盾も、まだ消えない……が、それでも、巨人の腕力が上回っていた。
曲刀が、結晶盾へ食い込んでいく。
ニーナが作った盾は弱くない。
むしろ、今までで一番強い。
それを、屍王の腕力と魔力が、正面から壊していく。
「ニーナ!」
「まだいける……はず」
結晶盾が、最後にひときわ強く光る。
刃がずれた。
そして、下がっていく。
つまり、王は曲刀を《引いた》のだ。
次の瞬間。
結晶盾が左右に分かれた。
断ち切られた……!
「《結晶盾》が切られました!」
砕け散っていく盾。
相手は押し切るまでは行かなかった。

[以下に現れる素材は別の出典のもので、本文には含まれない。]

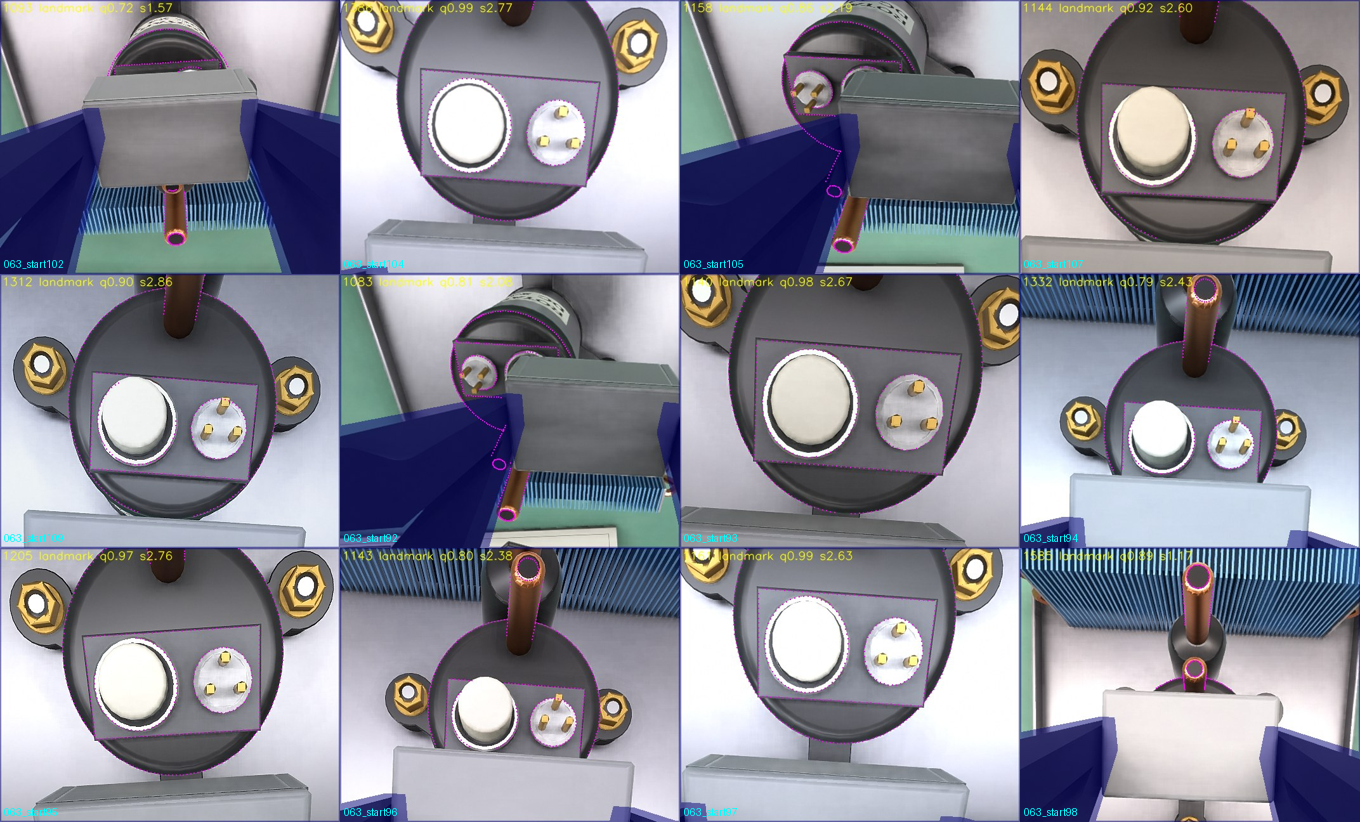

行けなかった。
しかし、まさしく間一髪。ギリギリだ。足先の石床が砕けて、靴に当たった。
『二撃目止めた!』
『ニーナちゃんの盾やばい』
『切ることも出来んのかよ』
『ギリギリすぎる』
『盾が弱いんじゃなくて王が強すぎる』
ニーナの額に汗が浮かんでいる。
精霊でも汗はかくのか……なんて考えてる場合じゃない!
「……壊された」
「あの盾を壊す方がおかしいよ」
俺は、灰の王を見たまま言った。
敵はまた、やはりゆっくりとした動作で曲刀を構えなおしていく。
「ニーナ、助かったよ。あれがなかったら、俺たちは姿形もなかったかも」
ニーナは、少しだけ息を吐く。
「反撃の糸口……探さなきゃ」
「そうだね。……間合いと時間があれば、幾らでも考えられる、けど」
「この王にとっては狭い空間が、キルゾーンといった形になってますね」
「切るゾーン?」とニーナ。
「…………」
「…………」
あながち間違いじゃないのが微妙だ。
「巨大な相手なら、ニーナの魔法が最適だね」
「しかし、外れれば危険ですよ……?」
「動きを止める」
「動きを……《刻の縫い針》だと詠唱が間に合いませんし……」
そうだ。だけど……組み合わせれば……。
「ニーナ、どうにか相手を守らせたい」
「うん。時間、ということ」
屍の王は、また曲刀を持ち上げていた。
俺はしびれた手で、《燻り火の剣》を握り直す……。